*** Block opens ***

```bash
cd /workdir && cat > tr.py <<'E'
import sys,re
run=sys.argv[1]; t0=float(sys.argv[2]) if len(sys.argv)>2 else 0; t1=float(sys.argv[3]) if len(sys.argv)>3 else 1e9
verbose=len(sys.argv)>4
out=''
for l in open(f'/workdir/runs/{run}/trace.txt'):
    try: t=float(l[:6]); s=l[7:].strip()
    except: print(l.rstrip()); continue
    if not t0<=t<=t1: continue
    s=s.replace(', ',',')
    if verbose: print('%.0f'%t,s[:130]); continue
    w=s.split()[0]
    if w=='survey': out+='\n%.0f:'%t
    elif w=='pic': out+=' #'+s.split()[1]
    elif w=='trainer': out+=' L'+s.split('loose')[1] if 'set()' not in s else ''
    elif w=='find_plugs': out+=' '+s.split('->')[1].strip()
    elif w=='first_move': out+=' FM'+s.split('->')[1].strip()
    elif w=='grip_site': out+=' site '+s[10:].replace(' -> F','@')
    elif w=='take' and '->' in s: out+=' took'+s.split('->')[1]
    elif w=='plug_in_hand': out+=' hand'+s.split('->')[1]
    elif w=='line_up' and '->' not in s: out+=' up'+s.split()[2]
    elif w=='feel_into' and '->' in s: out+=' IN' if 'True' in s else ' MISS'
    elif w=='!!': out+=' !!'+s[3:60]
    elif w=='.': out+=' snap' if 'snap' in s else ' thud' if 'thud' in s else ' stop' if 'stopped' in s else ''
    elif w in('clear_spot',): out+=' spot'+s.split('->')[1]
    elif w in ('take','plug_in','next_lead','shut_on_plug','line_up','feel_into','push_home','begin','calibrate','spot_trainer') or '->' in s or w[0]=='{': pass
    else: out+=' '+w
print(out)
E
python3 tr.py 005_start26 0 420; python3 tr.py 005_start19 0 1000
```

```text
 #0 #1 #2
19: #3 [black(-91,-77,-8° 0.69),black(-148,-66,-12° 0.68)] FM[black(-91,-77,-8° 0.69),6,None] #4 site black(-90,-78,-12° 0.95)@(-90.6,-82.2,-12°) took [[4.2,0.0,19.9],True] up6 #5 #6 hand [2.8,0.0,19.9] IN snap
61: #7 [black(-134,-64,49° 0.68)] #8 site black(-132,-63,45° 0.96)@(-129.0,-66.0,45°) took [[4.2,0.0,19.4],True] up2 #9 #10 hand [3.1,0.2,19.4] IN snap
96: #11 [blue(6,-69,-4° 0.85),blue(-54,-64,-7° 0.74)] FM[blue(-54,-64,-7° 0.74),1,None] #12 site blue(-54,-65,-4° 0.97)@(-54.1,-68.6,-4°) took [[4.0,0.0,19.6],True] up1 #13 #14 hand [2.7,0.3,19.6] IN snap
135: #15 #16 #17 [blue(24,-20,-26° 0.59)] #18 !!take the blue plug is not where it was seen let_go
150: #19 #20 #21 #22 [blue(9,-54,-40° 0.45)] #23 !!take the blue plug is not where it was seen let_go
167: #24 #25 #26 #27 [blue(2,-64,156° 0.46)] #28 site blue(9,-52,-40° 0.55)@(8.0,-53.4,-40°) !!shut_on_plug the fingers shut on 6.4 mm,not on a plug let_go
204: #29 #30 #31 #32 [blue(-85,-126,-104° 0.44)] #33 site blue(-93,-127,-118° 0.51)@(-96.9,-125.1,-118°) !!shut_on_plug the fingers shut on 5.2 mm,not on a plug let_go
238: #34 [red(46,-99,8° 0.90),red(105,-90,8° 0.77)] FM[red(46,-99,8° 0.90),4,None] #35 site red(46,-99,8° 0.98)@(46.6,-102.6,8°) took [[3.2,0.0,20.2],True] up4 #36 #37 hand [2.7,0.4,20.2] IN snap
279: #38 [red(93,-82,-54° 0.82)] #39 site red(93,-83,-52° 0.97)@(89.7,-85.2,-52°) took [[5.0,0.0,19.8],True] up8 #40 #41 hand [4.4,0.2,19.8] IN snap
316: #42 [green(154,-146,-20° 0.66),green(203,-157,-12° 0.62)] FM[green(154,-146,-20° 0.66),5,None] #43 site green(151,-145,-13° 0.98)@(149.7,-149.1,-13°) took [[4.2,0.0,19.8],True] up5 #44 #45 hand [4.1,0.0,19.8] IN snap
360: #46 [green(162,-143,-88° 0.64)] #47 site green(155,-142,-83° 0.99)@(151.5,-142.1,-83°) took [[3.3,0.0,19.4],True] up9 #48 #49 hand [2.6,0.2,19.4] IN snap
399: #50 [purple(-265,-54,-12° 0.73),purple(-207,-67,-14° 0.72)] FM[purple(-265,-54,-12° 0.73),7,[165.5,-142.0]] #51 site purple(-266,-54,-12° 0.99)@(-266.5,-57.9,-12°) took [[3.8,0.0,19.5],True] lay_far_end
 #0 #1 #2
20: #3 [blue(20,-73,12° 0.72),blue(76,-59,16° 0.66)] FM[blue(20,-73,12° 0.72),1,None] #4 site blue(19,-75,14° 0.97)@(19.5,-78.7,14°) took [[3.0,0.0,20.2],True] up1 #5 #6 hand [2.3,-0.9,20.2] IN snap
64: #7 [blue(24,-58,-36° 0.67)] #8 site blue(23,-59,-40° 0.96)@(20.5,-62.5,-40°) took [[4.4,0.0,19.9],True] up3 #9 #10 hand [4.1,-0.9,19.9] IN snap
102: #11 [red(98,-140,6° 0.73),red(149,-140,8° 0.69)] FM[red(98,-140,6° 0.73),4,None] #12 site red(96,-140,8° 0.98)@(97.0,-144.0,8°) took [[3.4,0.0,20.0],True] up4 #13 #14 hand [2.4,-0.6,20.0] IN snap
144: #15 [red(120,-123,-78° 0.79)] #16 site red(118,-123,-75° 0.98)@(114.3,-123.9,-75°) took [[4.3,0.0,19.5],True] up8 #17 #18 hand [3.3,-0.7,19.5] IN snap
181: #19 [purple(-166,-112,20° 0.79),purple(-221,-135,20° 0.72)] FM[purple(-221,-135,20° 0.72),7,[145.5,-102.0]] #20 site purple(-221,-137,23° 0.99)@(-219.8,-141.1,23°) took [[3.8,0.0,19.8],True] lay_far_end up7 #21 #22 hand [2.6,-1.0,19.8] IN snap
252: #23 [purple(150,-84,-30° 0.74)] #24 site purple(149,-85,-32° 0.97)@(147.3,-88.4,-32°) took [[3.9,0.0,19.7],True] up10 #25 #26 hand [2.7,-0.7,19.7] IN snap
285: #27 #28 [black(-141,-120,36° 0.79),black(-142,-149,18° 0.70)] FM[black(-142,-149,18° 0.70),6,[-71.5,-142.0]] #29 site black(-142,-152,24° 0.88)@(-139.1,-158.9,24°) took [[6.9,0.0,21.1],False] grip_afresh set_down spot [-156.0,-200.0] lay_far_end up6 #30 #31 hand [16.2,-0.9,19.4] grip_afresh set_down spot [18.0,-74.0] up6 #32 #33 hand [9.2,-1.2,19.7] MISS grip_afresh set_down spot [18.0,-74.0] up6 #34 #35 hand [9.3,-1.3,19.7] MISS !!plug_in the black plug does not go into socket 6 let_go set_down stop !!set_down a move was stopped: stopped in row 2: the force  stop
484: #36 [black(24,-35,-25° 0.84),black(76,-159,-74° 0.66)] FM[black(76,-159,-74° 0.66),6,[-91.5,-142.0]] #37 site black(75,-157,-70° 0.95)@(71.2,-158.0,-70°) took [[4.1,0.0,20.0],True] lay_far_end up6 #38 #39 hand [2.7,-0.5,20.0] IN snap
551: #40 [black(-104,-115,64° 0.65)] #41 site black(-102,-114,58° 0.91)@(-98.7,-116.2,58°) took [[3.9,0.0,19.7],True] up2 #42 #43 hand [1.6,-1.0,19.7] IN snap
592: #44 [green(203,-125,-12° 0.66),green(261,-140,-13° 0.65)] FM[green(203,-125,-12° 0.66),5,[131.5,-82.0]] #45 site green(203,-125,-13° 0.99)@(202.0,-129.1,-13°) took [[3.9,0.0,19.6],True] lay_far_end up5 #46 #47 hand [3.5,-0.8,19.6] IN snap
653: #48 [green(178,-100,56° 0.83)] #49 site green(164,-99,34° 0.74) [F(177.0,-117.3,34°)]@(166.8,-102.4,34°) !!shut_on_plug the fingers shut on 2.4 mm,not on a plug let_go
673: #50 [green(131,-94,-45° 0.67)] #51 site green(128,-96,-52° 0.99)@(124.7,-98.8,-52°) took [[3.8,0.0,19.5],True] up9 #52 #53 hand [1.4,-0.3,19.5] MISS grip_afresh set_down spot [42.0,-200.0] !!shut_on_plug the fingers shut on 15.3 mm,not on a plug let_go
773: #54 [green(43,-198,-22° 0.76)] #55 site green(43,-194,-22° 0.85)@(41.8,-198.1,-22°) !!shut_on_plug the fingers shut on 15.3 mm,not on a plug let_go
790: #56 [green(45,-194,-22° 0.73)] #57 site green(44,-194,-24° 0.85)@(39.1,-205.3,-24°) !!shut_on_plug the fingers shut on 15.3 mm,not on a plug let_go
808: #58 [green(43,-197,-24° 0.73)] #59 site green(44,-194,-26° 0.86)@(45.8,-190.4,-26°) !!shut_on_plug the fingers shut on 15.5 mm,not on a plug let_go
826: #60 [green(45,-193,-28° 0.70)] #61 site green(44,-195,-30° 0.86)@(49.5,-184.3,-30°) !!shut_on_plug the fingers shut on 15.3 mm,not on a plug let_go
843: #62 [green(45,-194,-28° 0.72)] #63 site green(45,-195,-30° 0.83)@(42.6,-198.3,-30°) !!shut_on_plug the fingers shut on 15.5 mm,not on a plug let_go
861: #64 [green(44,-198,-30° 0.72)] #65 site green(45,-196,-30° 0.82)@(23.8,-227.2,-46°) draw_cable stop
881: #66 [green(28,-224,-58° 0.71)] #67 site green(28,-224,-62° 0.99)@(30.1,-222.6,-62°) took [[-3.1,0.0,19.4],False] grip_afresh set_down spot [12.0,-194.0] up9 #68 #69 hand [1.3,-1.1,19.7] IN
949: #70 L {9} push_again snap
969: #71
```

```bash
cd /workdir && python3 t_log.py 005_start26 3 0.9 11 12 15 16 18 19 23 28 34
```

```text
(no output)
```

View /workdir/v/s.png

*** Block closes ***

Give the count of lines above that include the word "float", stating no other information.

2